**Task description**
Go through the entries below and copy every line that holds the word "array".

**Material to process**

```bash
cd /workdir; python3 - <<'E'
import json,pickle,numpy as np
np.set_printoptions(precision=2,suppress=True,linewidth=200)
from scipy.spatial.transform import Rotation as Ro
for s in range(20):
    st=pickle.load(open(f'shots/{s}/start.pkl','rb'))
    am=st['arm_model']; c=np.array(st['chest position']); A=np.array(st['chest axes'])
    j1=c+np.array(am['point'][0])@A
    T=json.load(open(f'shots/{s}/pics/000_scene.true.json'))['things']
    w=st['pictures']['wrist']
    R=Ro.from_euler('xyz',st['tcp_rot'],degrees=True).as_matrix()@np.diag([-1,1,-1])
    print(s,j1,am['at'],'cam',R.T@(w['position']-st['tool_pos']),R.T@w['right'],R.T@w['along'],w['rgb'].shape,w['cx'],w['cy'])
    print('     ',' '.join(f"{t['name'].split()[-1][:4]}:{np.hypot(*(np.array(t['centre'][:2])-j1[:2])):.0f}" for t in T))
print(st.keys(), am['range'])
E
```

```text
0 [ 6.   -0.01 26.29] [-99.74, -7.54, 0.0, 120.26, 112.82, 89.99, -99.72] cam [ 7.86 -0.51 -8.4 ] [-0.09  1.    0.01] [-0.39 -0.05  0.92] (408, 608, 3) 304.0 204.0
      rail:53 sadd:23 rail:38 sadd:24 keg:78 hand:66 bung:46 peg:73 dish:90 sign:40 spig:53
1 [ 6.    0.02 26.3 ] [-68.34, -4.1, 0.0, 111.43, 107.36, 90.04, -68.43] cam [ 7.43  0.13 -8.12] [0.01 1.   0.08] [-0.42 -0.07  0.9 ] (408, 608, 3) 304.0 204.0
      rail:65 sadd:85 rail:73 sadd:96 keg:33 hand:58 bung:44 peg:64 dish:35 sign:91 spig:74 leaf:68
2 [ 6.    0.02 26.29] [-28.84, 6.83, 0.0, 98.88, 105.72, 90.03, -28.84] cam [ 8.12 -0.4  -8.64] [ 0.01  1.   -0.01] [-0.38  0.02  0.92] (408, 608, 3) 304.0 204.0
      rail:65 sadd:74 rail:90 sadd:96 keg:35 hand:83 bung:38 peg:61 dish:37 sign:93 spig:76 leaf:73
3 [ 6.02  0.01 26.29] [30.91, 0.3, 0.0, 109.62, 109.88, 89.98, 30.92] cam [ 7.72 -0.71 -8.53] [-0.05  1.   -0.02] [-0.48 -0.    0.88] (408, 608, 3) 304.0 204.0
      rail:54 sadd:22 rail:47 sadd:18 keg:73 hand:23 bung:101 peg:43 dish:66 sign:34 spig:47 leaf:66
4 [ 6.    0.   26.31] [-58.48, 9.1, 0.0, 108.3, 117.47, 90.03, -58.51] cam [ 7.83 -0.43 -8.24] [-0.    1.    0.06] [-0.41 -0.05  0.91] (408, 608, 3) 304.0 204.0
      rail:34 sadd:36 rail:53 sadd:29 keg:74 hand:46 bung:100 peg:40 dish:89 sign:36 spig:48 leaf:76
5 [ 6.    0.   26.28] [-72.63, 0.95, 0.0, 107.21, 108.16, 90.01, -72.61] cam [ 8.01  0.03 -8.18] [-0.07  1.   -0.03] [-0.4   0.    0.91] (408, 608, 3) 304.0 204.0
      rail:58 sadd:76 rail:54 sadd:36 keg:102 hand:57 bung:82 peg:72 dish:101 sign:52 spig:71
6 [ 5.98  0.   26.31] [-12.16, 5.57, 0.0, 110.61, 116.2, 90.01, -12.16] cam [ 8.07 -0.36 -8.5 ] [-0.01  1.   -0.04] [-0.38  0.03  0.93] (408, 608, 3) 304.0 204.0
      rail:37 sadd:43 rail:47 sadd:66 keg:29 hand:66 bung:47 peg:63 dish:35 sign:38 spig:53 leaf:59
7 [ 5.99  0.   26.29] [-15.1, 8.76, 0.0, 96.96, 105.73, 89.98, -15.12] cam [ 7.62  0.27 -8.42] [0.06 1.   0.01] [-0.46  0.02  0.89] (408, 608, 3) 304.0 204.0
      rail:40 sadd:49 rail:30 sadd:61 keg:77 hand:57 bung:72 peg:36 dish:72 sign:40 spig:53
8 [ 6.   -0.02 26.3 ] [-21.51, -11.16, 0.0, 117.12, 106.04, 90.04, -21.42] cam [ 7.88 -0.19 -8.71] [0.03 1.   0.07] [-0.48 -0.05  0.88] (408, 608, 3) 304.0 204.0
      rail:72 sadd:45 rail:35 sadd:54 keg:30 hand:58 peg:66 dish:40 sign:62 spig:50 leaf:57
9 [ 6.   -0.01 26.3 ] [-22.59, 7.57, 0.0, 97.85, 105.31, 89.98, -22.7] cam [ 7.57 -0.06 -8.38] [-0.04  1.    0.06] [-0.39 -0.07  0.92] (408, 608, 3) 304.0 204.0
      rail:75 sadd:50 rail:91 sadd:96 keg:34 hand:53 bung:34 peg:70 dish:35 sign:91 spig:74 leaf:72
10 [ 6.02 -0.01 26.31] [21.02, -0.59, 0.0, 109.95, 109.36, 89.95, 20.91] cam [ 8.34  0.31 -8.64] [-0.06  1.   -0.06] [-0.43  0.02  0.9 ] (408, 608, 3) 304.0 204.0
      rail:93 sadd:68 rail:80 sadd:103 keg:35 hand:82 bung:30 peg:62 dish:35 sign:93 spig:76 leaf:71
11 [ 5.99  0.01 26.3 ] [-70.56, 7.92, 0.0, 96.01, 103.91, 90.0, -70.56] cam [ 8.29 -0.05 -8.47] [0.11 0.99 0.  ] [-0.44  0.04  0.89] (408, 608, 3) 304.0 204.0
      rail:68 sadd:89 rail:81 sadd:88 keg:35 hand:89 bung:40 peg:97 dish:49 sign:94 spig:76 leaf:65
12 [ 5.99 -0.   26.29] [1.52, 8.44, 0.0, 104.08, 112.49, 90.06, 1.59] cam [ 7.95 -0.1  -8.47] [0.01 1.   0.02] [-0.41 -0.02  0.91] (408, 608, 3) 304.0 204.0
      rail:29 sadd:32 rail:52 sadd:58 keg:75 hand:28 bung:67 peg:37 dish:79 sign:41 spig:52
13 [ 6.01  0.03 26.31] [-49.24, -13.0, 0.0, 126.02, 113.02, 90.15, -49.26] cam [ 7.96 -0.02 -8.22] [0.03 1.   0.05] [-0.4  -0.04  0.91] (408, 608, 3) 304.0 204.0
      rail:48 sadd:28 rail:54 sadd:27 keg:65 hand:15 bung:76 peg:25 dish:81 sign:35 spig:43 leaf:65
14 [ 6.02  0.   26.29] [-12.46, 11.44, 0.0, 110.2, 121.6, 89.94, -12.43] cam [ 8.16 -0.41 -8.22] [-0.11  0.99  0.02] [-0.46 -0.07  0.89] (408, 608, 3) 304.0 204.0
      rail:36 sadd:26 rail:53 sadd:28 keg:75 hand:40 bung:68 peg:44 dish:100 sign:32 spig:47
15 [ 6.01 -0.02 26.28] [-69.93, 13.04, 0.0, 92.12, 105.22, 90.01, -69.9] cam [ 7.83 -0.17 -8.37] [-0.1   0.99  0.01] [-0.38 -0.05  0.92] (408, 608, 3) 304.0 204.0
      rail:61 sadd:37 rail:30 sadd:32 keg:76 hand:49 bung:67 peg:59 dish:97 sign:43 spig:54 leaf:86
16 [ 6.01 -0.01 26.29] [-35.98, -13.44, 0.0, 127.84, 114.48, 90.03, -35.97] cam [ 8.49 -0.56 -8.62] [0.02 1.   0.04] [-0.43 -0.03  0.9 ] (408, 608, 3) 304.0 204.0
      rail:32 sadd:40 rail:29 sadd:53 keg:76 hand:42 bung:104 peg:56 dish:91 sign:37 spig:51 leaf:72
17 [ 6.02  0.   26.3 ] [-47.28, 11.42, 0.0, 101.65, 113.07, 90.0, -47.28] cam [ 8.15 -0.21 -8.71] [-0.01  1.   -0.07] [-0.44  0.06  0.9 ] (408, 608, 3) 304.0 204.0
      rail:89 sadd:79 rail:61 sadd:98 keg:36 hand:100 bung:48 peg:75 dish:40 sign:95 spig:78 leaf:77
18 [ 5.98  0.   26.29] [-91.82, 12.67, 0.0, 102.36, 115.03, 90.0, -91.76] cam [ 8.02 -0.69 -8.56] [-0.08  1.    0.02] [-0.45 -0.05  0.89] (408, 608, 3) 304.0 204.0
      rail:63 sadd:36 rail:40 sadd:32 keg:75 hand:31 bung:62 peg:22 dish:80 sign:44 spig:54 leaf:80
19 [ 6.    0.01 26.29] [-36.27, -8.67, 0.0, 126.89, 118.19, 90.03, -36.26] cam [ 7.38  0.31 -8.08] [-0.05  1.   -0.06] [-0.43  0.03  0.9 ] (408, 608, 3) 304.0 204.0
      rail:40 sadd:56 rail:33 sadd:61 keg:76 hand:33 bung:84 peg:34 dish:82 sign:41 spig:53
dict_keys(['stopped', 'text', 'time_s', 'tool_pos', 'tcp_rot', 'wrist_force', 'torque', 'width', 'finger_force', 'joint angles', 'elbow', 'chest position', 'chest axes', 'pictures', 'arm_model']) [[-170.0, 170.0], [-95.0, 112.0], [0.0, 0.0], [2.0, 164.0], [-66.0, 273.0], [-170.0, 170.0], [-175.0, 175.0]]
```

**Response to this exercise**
    am=st['arm_model']; c=np.array(st['chest position']); A=np.array(st['chest axes'])
    j1=c+np.array(am['point'][0])@A
    print('     ',' '.join(f"{t['name'].split()[-1][:4]}:{np.hypot(*(np.array(t['centre'][:2])-j1[:2])):.0f}" for t in T))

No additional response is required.